Some of Caison's cases are drug addicts, like 28-year-old Crystal Soles, who vanished in 2005 after a night spent smoking crack in Andrews, South Carolina. Many missing-persons groups refuse to get involved with such people. But to Caison, they all deserve attention. "Every one of them,"she notes, "has somebody who wants them back."


Ready to Come Home

The faces of the missing haunt Caison around the clock. To ward off nightmares, she sleeps with the TV on, preferably tuned to Forensic Files. Although she's passionate about her family, she occasionally forgets to pay bills, shop for groceries or buy presents for her children's birthdays ("I tell 'em they got to remind Mama," she says).

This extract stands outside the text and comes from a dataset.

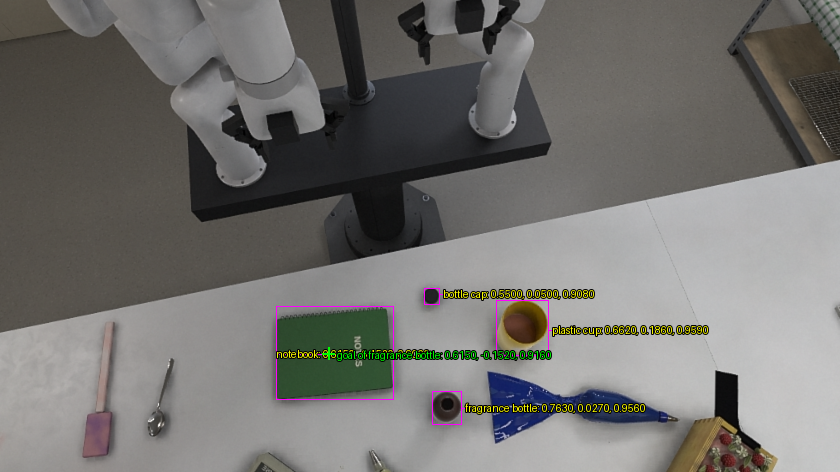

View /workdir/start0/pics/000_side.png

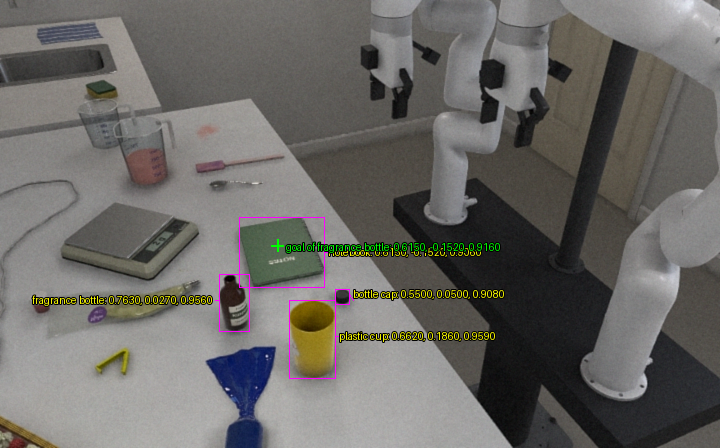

But the kids -- all grown now -- support her, sometimes accompanying her on investigations or helping out at rallies. So does her husband. "He's the even keel I always needed," Caison says. "We're never in a bad mood at the same time."

"I'm proud of her, man," says Sam. "When she comes home from a search, I'll give her a massage and cook her dinner and see she gets her rest."

And when Caison finds someone, she says, there's no better feeling in the world. Last November, she got a call from a detective in East Texas, with whom she'd worked on another case some years earlier. The two had clashed over turf before. ("I'd said to him, 'One of two things is gonna happen here today: Either you're gonna help me find my missing person, or I'm gonna find him without you.' ") Now Caison's first thought was, Am I in trouble?

But the detective was calling with news of Freddy Locklear, the young man who had disappeared from his sister's Fayetteville home nearly a year earlier. The lawman had stopped at a mom-and-pop restaurant in town and could have sworn that the guy washing dishes -- with his curly black hair and rimless glasses -- was the man Caison had e-mailed him about a few days before. " I about broke my leg running out to phone you," the detective said.

When Caison called Freddy's sister at work with the news, Fawn let out a yelp so loud that her office mates burst into cheers. Stepping outside, she had a good cry, then phoned the restaurant and asked for her brother. Freddy couldn't explain exactly how he'd gotten to Texas, but the folks who owned the place had given him free room and board, and treated him like a member of their family. Now he missed his own family. "I was hoping you'd find me," he said. "I'm ready to come home."

That's the kind of thing that keeps Caison searching. "I may not be in church on Sunday," she says, "but I'm not at home gossiping on the phone. I'm out in the woods -- looking for somebody."